Esta valla instalada en Madrid causó revuelo nacional en España. Foto: VanityFair.es
Cuando Ashley Madison estaba decidiendo si entraba o no al mercado colombiano, su equipo se puso en la tarea de examinar las tendencias de búsqueda en Google en el país. “Encontramos que, sin haber abierto el sitio local, teníamos 200.000 visitas de Colombia que llegaban buscando cosas como ‘encontrar mujeres’ o ‘tener una aventura’“, cuenta Benoliel. Hoy, Colombia es el cuarto país de la región con más usuarios del servicio después de Brasil, México y Argentina.
Algo similar ocurrió cuando el sitio era apenas un proyecto. Para el sitio, los infieles son un nicho como cualquier otro. “Así como hay sitios de citas para cristianos o asiáticos, vimos un mercado de personas que necesitaban un sitio para buscar pareja discretamente y lo aprovechamos“, afirma Benoliel.
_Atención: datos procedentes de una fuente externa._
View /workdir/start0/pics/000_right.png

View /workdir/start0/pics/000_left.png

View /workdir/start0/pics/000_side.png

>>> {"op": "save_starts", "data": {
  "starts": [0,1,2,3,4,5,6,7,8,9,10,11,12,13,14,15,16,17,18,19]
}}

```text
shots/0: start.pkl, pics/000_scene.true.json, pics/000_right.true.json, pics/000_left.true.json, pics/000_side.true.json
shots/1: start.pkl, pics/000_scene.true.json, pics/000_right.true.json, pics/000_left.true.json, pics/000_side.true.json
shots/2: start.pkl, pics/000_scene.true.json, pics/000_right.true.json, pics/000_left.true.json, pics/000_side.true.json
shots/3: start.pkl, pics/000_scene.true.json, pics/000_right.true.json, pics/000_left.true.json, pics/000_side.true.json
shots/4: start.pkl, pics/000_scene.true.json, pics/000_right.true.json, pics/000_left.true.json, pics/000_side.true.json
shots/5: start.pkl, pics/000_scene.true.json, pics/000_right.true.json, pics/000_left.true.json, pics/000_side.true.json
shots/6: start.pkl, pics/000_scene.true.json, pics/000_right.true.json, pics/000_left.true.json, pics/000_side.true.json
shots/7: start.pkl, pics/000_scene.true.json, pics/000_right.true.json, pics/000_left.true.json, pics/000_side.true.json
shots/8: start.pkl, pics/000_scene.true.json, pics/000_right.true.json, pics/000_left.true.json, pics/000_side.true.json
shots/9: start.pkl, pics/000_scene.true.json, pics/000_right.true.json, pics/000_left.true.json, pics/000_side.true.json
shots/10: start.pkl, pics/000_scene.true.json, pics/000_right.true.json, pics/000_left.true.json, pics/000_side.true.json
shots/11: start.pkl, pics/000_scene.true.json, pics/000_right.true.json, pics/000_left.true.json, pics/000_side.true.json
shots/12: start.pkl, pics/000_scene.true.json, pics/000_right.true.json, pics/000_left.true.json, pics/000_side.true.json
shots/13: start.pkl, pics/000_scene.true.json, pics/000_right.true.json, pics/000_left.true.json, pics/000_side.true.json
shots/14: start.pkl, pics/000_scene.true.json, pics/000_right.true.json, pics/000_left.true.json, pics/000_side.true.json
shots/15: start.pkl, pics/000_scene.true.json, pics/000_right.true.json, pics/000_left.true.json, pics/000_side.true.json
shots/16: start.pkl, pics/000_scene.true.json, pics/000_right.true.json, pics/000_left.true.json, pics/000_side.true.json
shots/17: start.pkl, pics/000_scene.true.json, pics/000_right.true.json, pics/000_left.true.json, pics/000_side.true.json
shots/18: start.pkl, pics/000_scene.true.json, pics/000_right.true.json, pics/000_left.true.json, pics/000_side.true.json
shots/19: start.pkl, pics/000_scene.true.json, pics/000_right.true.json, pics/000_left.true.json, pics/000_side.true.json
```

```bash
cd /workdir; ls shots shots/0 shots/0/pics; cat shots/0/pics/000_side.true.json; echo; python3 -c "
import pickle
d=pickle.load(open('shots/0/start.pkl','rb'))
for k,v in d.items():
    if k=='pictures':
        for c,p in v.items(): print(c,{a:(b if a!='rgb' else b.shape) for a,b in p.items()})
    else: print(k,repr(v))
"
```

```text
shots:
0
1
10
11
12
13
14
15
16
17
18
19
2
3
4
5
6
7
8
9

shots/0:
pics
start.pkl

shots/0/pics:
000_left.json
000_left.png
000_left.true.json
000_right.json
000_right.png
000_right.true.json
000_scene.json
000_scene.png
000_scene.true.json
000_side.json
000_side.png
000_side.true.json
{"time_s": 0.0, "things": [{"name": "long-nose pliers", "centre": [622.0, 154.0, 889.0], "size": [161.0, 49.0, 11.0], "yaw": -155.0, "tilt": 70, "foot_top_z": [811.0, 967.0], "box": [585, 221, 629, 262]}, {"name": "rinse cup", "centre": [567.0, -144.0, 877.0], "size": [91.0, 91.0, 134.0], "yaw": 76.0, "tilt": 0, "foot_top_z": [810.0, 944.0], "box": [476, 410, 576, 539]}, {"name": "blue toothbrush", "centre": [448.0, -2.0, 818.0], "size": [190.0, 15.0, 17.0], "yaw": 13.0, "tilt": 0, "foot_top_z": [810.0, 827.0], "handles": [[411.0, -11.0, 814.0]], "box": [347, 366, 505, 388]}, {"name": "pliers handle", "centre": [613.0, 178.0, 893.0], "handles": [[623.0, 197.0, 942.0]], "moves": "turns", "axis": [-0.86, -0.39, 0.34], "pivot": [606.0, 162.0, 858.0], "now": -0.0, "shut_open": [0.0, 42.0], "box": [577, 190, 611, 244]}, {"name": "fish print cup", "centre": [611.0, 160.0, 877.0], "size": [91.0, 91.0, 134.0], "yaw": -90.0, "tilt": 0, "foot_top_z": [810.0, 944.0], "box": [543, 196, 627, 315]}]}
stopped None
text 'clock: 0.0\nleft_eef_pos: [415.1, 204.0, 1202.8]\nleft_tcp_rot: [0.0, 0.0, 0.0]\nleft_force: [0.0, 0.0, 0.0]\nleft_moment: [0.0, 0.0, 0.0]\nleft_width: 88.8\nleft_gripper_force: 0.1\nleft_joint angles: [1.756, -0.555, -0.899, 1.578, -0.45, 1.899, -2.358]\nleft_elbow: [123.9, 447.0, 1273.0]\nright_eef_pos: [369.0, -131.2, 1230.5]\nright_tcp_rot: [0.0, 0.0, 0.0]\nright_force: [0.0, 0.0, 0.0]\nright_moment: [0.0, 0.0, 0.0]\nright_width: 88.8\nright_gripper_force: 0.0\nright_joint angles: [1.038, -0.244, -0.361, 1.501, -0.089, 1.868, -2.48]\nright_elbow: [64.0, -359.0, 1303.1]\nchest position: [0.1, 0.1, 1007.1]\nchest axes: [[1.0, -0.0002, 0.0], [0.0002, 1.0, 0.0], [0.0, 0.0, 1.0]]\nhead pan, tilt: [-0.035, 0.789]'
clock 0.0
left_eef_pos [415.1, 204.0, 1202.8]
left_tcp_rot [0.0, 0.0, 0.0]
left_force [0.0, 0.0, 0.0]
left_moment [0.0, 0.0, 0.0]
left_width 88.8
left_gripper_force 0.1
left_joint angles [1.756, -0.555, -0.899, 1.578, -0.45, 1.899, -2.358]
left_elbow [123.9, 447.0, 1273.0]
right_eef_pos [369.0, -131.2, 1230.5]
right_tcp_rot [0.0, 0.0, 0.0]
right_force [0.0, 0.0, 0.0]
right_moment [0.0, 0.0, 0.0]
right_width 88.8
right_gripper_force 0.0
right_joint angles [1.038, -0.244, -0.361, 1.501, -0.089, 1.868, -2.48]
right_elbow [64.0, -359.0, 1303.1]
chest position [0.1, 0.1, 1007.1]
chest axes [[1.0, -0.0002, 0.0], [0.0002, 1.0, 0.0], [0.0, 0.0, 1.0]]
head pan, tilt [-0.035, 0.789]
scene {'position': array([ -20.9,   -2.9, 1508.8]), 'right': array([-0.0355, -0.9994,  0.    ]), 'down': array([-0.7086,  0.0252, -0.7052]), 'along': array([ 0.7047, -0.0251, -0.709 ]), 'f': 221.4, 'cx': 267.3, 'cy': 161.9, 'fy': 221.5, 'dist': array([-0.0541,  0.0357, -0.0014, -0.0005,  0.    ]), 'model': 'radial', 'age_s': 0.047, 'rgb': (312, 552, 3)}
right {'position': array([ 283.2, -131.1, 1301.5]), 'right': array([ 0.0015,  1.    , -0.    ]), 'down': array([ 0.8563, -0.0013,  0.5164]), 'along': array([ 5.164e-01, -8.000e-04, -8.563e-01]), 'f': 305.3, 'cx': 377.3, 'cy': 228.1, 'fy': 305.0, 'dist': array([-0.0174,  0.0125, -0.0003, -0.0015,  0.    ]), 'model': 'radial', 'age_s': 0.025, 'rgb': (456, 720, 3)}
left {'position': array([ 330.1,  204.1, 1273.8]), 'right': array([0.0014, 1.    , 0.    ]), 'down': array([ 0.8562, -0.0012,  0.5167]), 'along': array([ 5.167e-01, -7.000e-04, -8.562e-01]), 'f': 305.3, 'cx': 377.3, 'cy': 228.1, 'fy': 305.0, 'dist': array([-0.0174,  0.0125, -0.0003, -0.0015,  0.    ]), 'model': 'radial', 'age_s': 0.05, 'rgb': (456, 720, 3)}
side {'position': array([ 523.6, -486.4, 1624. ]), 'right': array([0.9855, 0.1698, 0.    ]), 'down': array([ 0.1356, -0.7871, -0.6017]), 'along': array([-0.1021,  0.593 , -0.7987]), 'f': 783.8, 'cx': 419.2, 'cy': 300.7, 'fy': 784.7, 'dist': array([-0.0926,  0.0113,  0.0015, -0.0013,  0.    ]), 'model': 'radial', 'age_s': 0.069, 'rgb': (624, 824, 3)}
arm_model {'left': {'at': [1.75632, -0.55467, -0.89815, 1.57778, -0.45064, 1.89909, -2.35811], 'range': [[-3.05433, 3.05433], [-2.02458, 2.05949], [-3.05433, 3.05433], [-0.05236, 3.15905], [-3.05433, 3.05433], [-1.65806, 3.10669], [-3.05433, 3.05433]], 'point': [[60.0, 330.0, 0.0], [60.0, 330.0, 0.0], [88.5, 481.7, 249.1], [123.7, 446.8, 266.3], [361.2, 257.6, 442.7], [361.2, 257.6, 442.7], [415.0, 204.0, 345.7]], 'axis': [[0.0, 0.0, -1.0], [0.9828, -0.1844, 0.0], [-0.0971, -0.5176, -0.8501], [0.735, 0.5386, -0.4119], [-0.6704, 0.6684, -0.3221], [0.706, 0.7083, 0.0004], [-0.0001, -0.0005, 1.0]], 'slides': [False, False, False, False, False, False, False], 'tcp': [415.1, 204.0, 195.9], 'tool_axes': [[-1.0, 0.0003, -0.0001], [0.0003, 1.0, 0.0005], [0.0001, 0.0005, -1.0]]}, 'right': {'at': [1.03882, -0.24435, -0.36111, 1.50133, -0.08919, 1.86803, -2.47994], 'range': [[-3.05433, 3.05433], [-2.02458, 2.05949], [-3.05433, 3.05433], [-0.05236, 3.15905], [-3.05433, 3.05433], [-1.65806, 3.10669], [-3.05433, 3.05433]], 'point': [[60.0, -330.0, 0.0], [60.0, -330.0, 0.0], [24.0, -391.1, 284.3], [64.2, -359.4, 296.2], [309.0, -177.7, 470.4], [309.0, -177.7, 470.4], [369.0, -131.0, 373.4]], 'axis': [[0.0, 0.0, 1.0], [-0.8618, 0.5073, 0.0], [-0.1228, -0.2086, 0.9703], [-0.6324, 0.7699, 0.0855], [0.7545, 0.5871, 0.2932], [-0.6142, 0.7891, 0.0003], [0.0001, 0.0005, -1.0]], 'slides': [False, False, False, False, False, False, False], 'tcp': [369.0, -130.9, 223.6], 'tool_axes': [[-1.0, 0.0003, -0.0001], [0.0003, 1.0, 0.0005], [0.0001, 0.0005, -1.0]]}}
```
El resultado los ha llevado no solo a ser una empresa exitosa, sino a estar en el centro de las críticas. Y lejos de ponerse a la defensiva, la han alimentado y aprovechado.
Su publicidad ha sido prohibida por aeropuertos y sistemas de transporte público en Estados Unidos y Canadá, e incluso la NBC rechazó un anuncio del sitio en el Super Bowl de 2009. Pero cuando los avisos han sido publicados, también han generado polémica. Uno de ellos, aparecido en un diario gratuito de Nueva York, irritó a muchas personas al publicar la foto de una mujer con sobrepeso con el texto “¿Te asustó tu esposa anoche?” Además, el sitio utiliza la imagen de infieles famosos –políticos, actores o celebridades– para promocionar sus servicios. Si los personajes de la foto los hubieran usado, dicen los anuncios, no habrían sido descubiertos.
El aviso con el que anunciaron su llegada a Colombia fue de ese mismo estilo. Mientras en ese momento el país se enteraba de la contratación de prostitutas por parte de agentes del Servicio Secreto, el sitio puso una valla en Bogotá anunciando que el “Servicio Secreto de Estados Unidos llegó a Colombia“.
Benoliel admite que “es difícil encontrar espacio para nuestra publicidad, pero es una buena manera para comenzar a hablar sobre estas cosas“. Según dice, “hay una doble moral con respecto a la infidelidad“. El éxito de Ashley Madison muestra que la gente de hecho es infiel, pero la reticencia que causa el sitio muestra que no es un tema que muchos acepten que se discuta en público. Paradójicamente, eso es lo que hace que Ashley Madison sea el negocio millonario que es.